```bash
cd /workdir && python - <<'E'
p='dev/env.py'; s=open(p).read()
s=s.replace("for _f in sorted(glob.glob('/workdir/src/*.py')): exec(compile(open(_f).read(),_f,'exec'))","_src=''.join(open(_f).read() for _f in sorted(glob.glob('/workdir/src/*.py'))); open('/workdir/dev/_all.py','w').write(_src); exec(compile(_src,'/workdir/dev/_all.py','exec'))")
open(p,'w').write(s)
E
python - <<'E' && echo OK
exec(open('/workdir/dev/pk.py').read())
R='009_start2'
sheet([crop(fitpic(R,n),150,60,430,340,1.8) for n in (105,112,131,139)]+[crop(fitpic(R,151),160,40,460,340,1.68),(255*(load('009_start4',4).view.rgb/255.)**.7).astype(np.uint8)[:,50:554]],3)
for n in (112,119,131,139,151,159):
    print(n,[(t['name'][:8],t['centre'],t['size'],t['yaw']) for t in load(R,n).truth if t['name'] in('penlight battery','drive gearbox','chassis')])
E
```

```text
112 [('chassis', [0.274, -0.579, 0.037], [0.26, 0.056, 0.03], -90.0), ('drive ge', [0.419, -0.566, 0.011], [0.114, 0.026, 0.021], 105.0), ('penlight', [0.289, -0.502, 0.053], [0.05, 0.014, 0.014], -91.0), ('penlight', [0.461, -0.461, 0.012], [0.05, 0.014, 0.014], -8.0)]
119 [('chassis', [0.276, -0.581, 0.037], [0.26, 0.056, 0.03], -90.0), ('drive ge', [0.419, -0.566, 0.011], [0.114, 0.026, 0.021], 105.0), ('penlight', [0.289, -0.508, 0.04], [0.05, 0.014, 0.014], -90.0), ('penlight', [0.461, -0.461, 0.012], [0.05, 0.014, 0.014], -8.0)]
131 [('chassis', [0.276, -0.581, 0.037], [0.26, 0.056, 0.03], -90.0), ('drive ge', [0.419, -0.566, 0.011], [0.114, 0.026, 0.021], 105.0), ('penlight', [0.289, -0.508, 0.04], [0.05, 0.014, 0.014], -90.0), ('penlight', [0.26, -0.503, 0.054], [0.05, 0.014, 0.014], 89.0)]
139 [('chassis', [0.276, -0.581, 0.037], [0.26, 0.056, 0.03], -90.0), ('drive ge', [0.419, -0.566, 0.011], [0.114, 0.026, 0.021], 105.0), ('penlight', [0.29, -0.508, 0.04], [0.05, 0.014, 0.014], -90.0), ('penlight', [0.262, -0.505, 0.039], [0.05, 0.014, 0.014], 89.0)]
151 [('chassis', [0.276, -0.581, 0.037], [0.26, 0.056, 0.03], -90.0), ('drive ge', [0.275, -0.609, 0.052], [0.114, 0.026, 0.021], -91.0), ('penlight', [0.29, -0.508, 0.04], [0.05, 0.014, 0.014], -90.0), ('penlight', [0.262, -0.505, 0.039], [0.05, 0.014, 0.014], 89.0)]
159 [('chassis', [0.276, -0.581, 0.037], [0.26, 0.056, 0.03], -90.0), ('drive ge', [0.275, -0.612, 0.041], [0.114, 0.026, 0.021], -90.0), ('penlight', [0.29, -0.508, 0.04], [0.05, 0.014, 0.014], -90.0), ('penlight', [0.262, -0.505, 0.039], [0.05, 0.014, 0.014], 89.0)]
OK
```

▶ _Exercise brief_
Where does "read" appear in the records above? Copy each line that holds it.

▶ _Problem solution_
p='dev/env.py'; s=open(p).read()
s=s.replace("for _f in sorted(glob.glob('/workdir/src/*.py')): exec(compile(open(_f).read(),_f,'exec'))","_src=''.join(open(_f).read() for _f in sorted(glob.glob('/workdir/src/*.py'))); open('/workdir/dev/_all.py','w').write(_src); exec(compile(_src,'/workdir/dev/_all.py','exec'))")
exec(open('/workdir/dev/pk.py').read())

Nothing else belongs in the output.